Юлий Вениаминович на прощание подмигнул левым глазом и удалился. Феликс, оставшись в одиночестве, покурил и вернулся. В туалете комендатуры над умывальником висело треснутое пополам зеркало. Над ним без плафона горела лампочка ещё советского производства. «Что у меня с лицом? Каких «таких» не делают? О чём это он? Так, нос на месте, левым глазом горжусь – он у меня дальнозоркий, им хорошо было целиться, но неудобно стрелять с правой руки из офицерского ПМ. В правом глазу живёт близорукость, она не мешает читать, но не позволила стать военным лётчиком.
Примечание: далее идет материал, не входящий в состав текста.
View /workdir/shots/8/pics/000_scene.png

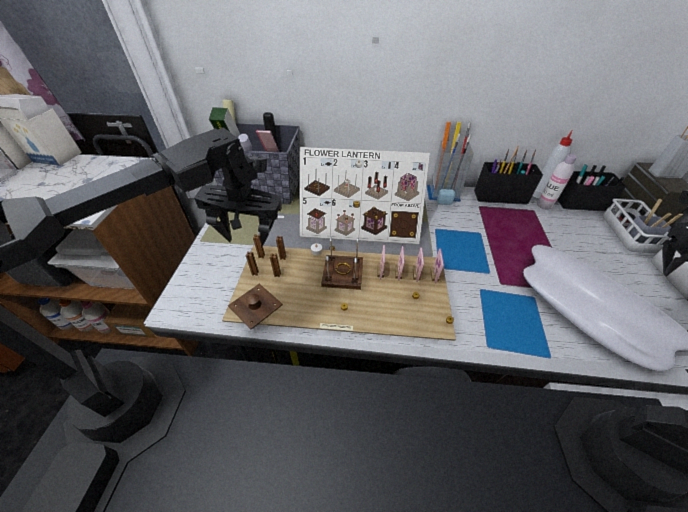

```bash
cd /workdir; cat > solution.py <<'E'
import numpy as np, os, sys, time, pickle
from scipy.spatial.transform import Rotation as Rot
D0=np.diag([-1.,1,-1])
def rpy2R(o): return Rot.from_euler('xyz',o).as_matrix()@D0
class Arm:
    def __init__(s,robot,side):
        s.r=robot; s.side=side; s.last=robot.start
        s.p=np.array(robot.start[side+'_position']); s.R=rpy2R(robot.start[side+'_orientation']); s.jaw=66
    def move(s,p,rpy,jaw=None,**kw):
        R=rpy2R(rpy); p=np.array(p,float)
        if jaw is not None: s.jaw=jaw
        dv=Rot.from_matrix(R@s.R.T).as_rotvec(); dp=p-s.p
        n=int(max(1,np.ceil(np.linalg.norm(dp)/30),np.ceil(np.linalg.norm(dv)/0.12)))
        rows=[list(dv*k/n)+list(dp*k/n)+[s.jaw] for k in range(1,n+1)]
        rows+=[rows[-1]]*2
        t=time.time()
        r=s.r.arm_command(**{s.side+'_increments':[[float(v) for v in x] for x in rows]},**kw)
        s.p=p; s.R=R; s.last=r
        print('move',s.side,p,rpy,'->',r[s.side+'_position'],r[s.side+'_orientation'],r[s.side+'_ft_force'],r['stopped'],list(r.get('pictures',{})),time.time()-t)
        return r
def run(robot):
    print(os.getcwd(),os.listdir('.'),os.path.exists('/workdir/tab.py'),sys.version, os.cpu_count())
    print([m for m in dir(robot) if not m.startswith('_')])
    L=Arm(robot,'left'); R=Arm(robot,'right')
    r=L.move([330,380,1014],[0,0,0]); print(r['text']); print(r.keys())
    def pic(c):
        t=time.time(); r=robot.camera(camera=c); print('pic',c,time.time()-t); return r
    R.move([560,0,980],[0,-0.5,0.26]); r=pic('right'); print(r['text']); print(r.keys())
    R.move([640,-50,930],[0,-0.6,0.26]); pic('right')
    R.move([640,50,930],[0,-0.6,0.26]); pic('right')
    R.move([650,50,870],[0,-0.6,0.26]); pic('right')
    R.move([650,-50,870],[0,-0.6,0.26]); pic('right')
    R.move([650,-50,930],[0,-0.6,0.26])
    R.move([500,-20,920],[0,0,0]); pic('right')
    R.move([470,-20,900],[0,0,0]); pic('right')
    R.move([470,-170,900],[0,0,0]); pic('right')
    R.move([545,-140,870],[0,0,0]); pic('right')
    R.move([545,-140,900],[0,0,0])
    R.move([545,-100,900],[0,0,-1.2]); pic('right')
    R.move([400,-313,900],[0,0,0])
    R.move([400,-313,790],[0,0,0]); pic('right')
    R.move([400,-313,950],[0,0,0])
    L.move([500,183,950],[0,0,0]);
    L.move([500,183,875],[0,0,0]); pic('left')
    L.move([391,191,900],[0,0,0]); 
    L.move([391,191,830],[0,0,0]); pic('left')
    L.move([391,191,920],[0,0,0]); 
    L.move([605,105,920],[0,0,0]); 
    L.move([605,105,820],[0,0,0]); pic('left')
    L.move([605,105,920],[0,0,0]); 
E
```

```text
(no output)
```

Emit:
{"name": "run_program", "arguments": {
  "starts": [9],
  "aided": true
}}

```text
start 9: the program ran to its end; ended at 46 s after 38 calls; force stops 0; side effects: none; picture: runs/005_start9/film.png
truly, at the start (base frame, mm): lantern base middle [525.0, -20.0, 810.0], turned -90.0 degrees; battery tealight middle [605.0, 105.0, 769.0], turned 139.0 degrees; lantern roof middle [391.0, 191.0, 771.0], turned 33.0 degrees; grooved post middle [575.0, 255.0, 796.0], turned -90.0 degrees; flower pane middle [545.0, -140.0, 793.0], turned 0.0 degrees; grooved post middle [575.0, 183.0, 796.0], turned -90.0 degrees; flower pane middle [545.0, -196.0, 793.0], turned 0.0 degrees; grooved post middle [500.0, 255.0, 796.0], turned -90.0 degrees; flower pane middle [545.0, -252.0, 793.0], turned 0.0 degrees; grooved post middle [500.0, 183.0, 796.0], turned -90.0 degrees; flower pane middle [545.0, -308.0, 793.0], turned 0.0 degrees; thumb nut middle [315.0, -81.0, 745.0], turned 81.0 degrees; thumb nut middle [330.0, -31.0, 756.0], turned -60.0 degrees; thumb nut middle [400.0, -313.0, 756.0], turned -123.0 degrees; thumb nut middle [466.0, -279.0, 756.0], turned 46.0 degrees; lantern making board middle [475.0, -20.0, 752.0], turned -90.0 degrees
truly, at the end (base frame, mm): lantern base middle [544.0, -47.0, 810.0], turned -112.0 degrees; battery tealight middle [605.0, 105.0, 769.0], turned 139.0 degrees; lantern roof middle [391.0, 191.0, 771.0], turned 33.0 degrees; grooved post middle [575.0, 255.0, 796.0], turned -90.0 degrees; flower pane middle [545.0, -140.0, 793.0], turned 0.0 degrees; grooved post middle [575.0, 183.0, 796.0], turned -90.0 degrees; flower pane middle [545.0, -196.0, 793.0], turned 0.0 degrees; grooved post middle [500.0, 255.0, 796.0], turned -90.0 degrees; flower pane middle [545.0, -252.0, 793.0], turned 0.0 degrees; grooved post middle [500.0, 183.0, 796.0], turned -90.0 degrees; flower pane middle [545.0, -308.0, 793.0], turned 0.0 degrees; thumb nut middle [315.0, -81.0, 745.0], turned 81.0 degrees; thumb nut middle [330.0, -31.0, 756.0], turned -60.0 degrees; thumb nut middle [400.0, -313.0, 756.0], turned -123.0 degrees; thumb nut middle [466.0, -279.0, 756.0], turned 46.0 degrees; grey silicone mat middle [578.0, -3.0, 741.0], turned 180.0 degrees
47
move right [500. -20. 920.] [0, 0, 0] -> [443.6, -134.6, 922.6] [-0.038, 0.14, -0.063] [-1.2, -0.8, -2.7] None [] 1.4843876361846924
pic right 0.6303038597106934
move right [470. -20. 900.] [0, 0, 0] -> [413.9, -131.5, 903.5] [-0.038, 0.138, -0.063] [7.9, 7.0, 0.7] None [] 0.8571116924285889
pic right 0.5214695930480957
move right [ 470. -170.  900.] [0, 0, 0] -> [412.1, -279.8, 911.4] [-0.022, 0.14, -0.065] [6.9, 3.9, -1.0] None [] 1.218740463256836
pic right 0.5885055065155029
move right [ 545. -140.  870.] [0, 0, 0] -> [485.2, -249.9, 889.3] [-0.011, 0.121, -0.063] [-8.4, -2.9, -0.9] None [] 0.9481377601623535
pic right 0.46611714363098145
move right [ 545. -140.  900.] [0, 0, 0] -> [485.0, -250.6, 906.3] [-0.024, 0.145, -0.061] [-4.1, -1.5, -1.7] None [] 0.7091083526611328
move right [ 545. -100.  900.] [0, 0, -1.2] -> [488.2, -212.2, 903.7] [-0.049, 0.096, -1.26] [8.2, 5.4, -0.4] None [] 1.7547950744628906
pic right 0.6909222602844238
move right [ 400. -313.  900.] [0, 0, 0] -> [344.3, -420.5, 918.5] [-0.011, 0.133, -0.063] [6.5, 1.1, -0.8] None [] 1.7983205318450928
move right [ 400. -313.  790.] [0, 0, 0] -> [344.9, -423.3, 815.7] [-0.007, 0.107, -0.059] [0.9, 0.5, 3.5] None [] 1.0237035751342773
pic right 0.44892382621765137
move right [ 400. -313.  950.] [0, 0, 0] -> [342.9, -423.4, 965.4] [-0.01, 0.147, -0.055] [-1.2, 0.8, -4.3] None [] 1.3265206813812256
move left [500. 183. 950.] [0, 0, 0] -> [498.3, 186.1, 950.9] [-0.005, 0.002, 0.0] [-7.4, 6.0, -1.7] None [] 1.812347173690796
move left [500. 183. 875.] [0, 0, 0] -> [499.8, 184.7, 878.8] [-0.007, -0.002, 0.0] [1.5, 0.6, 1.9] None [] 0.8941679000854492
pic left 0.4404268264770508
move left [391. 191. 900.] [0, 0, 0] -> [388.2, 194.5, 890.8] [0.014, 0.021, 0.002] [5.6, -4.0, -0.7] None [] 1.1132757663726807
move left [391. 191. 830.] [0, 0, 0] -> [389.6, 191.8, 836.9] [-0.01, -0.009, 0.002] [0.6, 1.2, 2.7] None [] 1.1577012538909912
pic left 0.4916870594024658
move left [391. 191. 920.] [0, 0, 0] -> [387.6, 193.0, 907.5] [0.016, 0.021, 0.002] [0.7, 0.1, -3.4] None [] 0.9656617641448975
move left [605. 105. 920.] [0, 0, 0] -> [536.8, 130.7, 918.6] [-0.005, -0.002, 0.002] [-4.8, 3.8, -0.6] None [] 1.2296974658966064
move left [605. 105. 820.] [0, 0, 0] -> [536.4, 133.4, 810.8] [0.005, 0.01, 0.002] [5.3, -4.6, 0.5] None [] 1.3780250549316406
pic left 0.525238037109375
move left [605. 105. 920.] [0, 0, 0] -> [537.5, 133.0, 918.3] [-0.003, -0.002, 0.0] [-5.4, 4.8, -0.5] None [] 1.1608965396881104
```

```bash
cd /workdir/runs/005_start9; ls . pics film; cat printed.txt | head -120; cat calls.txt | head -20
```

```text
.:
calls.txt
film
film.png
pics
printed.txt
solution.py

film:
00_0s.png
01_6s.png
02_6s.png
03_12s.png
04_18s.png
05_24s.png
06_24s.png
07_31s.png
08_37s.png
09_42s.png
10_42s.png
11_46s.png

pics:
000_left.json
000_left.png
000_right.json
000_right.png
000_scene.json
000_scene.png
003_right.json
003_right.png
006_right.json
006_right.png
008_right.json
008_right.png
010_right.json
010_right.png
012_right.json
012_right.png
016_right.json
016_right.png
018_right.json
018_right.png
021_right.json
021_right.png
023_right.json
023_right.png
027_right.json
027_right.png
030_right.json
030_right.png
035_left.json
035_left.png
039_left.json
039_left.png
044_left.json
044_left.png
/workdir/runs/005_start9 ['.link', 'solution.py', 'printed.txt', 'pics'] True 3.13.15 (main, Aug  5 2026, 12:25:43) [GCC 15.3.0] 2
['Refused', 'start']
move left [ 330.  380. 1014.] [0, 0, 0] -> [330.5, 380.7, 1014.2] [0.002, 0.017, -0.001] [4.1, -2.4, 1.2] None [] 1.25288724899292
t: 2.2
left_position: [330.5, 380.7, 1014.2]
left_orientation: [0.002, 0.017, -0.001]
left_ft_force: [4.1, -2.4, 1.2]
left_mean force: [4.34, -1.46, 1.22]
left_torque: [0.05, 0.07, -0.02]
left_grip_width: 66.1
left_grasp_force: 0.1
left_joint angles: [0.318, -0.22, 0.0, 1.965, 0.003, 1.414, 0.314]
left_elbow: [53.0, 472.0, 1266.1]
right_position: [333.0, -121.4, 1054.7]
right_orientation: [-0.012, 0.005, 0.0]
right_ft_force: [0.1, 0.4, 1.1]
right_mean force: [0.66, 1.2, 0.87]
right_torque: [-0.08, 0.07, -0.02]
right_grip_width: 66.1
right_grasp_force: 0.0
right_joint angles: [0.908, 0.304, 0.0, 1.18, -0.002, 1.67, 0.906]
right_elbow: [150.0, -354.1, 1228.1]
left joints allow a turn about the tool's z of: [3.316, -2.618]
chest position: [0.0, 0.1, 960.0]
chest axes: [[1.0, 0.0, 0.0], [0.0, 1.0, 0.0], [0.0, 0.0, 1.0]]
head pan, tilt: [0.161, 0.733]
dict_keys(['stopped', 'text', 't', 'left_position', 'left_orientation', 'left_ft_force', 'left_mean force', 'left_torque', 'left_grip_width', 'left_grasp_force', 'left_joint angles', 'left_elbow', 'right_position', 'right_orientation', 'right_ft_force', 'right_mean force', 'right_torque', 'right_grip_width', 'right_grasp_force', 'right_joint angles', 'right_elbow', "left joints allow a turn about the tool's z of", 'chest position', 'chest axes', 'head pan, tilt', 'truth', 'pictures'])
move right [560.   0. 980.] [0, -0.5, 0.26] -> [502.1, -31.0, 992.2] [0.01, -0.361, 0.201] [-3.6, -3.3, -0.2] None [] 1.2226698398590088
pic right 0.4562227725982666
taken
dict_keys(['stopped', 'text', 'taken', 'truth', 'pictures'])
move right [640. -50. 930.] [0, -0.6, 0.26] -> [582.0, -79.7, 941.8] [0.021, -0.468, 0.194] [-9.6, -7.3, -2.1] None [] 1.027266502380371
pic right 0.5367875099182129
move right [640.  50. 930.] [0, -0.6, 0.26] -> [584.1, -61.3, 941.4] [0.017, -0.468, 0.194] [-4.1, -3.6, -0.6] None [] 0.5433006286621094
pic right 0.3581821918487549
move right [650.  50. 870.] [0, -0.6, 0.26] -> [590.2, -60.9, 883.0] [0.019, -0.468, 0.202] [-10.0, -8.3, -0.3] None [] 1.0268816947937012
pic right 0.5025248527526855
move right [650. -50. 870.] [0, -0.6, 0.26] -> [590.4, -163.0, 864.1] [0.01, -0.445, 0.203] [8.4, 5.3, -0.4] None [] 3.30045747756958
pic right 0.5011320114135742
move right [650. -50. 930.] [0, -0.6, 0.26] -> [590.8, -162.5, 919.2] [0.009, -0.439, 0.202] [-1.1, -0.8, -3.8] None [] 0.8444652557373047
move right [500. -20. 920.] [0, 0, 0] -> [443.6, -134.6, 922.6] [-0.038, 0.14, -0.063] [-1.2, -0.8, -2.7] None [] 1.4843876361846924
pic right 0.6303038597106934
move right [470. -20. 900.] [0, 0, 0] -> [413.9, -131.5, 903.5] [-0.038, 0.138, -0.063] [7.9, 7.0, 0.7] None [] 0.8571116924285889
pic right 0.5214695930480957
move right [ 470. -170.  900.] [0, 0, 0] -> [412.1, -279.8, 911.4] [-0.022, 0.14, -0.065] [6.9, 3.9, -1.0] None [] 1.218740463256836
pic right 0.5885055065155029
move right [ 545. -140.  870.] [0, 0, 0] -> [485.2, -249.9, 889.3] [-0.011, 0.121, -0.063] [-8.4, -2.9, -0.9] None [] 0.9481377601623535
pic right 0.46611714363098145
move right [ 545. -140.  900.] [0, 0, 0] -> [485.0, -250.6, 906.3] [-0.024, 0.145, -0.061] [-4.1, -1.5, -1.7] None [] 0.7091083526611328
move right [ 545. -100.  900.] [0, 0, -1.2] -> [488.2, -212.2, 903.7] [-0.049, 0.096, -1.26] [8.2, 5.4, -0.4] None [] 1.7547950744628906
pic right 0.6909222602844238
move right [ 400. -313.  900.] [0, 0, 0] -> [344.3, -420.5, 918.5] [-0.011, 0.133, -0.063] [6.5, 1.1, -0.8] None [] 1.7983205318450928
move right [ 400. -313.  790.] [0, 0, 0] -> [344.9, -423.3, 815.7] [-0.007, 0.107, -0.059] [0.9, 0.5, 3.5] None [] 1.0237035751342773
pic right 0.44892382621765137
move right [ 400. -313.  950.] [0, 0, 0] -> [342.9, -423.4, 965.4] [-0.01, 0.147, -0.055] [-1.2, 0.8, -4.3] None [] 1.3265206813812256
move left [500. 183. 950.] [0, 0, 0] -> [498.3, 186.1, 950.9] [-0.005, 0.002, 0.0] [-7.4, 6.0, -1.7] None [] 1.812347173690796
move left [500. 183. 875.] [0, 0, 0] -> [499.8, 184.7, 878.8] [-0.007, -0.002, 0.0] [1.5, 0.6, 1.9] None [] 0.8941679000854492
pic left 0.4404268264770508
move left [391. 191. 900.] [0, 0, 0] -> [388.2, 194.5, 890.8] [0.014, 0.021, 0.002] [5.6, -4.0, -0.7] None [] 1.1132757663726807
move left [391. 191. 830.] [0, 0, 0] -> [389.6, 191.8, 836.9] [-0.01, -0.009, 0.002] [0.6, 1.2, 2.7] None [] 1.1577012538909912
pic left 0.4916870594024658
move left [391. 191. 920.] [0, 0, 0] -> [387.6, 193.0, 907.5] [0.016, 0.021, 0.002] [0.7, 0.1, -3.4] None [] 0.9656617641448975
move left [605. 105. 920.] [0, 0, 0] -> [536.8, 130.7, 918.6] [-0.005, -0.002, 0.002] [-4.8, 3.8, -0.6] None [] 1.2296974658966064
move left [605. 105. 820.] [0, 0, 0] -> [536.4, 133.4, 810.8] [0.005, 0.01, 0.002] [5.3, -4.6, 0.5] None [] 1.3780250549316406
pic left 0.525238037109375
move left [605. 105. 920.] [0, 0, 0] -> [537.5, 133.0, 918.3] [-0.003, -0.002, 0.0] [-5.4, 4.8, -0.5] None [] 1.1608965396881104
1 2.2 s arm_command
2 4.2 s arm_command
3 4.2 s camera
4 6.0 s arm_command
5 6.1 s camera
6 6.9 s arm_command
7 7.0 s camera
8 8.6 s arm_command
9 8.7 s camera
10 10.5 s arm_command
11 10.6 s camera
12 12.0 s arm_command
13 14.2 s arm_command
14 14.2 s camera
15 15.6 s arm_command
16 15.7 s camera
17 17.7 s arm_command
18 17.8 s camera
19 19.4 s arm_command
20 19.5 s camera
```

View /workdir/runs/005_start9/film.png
Как можно одновременно быть счастливо женатым и терпеть? Может всё-таки отпустить усы? Можно ли читать мысли по глазам? Надо купить зеркальные очки вместо обычных. Глаза б мои не видели таких мамаш и папаш, как у Братасяка и Магеры. Детепродавцы. Ладно, всё к чёрту, пора домой».

Все следующие дни над Карпатами величественно пришедшее на этот раз с востока солнце закрывали трусцой прибежавшие с запада серые тучи, и небесные хляби разродились мерзкой сыростью. В ОВИР стали поступать заявления не только от военврачей, гарнизонных дирижёров и фотографов, называвших себя художниками. Продавались квартиры, дома, гулко пустела Садгора. И если из русскоговорящего города вытекали одни потоки, отфильтрованные через универ, театр, санэпидем- и другие станции, то хлынули в него сначала тёмные своей убогостью мутные ручьи, а потом по грязным, отравленным ненавистью ко всему русскому, горным рекам на грубосколоченных плотах приплыли угрюмые дровосеки, которые сквозь гнилые зубы говорили на таких языках, что и сами не всегда понимали друг друга. Носили те лесорубы и пастухи обвислые усы под тонкими носами с горбинкой на впалых хмурых небритых лицах, пахли овчиной и мамалыгой, мерили улицы широкими шагами длинных кривых ног, трогали всё жилистыми руками с грязными ногтями. Обрушили они свои точёные секиры на берёзы, полетели щепы и белая береста, потёк сок, горький и солёный, как слёзы. Да некому было те слёзы вытереть хорошо пахнущим платком. Люди в очках для чтения массово покидали город, и было в их исходе что-то безысходное для тех, кто в нём оставался.